These days I'm working with Flash again. We're always pushing the boundaries for video players, looking for places to improve what's become standard. I found room for improvements in long-seeks, and we now do those even better than YouTube. Flash has a problem where if a big video file is buffered and you try to seek a long distance from where you're currently playing, it can take forever - attempting to seek from the beginning to the end of a 1-hour YouTube clip causes Flash to do nothing on my macbook pro for a full 30 seconds! Our player was no better until I released a fix a couple of weeks ago. Now you can seek anywhere within multiple-hour clips and it will always be very fast. We're looking for other ways we can do better than the best with our players right now - it's a lot of fun.

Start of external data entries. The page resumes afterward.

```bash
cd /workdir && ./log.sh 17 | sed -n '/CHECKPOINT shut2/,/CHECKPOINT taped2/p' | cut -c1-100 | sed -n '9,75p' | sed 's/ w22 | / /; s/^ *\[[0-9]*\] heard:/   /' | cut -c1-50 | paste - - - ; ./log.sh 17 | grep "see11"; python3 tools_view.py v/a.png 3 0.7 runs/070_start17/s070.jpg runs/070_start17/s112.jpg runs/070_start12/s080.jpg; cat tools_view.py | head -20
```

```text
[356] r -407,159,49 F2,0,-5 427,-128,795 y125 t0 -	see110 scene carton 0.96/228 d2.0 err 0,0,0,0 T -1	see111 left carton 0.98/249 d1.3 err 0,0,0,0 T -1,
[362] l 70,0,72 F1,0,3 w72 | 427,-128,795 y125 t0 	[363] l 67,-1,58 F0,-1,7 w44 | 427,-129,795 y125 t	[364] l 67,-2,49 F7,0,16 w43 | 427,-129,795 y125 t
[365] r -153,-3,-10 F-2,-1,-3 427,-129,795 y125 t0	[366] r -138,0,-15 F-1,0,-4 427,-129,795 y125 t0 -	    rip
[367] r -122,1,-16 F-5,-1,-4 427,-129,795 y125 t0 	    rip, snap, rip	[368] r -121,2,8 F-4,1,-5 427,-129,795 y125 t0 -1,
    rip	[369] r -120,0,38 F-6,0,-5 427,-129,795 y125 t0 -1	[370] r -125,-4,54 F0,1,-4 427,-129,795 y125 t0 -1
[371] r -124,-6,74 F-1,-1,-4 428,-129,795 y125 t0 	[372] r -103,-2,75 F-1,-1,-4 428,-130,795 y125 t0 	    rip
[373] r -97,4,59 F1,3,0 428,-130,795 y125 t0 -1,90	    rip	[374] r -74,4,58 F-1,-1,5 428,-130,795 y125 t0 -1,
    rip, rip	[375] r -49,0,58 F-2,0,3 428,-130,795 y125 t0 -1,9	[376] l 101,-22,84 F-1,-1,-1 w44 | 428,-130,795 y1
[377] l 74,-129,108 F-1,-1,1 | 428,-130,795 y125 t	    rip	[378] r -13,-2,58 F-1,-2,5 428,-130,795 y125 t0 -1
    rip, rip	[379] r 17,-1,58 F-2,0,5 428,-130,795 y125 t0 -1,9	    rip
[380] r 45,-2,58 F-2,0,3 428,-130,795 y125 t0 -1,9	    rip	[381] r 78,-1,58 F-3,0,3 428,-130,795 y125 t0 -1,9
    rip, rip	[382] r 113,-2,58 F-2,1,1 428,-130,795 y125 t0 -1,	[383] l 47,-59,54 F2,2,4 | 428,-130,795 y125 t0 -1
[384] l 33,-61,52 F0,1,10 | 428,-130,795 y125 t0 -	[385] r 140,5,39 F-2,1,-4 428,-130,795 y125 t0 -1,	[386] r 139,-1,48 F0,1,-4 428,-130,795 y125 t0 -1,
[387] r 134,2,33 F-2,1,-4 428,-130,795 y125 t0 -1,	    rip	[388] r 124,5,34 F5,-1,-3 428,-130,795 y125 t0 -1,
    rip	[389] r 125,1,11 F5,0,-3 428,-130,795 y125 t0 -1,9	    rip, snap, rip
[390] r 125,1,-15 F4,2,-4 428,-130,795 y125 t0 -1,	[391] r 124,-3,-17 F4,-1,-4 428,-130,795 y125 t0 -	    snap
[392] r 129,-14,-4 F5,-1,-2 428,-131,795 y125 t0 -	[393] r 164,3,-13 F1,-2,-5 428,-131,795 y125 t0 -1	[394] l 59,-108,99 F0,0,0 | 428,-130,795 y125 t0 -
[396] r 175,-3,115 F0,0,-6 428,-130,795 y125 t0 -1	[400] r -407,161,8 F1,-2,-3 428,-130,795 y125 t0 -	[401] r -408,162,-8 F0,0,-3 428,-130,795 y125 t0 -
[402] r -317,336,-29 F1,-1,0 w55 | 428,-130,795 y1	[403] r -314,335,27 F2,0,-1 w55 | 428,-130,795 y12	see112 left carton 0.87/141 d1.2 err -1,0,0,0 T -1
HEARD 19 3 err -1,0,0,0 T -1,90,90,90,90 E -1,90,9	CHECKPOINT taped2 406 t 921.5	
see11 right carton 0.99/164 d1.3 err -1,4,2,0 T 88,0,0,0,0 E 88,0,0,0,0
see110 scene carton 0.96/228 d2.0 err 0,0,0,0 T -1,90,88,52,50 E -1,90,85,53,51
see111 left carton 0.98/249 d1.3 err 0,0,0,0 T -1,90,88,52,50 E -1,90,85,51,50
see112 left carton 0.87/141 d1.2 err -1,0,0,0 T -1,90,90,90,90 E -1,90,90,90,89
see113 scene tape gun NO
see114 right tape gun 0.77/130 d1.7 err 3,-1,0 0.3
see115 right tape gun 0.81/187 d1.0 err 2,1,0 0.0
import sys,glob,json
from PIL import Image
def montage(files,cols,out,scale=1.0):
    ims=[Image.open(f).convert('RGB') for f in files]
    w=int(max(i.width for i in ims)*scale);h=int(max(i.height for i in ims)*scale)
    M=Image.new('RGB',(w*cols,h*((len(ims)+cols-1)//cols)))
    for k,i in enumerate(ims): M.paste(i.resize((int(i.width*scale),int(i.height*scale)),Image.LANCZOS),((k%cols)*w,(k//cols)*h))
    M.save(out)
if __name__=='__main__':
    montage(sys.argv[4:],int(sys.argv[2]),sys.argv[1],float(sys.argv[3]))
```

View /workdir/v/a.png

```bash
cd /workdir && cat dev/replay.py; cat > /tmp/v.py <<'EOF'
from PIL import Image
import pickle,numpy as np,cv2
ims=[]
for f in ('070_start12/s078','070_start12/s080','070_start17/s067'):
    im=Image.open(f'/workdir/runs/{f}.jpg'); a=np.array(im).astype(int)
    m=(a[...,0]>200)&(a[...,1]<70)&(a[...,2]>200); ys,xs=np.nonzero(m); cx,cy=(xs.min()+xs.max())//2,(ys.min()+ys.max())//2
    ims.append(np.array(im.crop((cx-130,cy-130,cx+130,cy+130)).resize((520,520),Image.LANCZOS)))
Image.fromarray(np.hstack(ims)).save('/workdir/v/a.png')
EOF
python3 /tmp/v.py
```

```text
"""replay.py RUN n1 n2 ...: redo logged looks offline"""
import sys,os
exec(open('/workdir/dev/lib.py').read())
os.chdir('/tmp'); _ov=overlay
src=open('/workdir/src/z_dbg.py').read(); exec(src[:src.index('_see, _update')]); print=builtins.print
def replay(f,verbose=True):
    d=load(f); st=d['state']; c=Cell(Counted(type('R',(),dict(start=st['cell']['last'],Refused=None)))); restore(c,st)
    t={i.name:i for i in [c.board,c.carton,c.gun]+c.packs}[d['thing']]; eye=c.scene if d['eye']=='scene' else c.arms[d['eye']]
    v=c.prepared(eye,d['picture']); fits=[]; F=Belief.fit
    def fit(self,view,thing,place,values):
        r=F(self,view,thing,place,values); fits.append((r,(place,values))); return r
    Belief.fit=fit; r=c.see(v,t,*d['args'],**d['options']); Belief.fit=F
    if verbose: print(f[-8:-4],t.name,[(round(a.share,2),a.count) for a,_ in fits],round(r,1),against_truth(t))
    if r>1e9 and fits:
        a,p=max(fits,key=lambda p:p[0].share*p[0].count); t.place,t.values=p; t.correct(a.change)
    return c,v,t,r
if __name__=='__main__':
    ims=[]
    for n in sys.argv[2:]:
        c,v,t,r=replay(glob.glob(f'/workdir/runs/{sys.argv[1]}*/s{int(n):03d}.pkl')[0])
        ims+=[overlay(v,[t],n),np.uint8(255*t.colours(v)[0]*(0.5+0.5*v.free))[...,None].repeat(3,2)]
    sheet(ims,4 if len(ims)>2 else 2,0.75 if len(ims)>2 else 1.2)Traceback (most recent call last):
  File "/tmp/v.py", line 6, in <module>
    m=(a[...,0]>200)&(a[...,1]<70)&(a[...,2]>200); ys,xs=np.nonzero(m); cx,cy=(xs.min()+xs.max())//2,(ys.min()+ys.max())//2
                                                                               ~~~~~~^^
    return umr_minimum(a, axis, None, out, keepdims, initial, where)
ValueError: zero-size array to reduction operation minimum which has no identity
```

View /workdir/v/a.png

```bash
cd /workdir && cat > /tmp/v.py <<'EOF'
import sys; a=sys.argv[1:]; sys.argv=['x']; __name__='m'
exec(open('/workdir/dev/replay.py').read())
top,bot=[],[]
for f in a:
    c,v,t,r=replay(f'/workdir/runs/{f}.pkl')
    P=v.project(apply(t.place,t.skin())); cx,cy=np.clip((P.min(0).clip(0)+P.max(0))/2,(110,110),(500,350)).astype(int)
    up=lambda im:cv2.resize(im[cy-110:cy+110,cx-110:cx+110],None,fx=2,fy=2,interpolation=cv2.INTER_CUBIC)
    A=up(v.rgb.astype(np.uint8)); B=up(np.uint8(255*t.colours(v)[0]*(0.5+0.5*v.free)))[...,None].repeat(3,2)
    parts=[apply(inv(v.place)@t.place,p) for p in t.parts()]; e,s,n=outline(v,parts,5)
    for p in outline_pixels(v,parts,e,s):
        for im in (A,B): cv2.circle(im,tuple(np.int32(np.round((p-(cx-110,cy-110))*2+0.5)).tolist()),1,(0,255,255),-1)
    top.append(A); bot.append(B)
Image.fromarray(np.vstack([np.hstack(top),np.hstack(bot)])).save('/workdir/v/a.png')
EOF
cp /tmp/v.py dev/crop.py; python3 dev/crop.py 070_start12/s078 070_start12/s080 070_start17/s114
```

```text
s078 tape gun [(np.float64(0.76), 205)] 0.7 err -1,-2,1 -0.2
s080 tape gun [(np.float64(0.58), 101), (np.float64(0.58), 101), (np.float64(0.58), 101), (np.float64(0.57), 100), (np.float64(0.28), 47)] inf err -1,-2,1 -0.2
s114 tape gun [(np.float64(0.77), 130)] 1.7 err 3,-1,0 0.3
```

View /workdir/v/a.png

Justin.tv gives people huge amounts of trust and responsibility, and the opportunity to prove themselves. We've had a few bad hires, for whom the hurdles have been too high, but I love the culture we've created over the years. We have more safety nets these days for sure - it would be irresponsible to keep working without them now that we support so much traffic. Our ops and QA teams are great at providing those safety nets, at the same time as being careful not to stifle innovation and creativity.
This might sound like a post about the good old days, but it's really not. In the ways that matter, justin.tv is the same gung-ho company it has always been. Right now, the SocialCam team is questioning every assumption we've ever made about video, and the Gaming team is gearing up to embark on a similar process. Both groups are essentially working as "startups within a startup" and the company remains a place where, if you can show that a wheel is broken, people will happily let you reinvent it.
Thanks to Emmett Shear and Tatiana Moorier for reading drafts of this.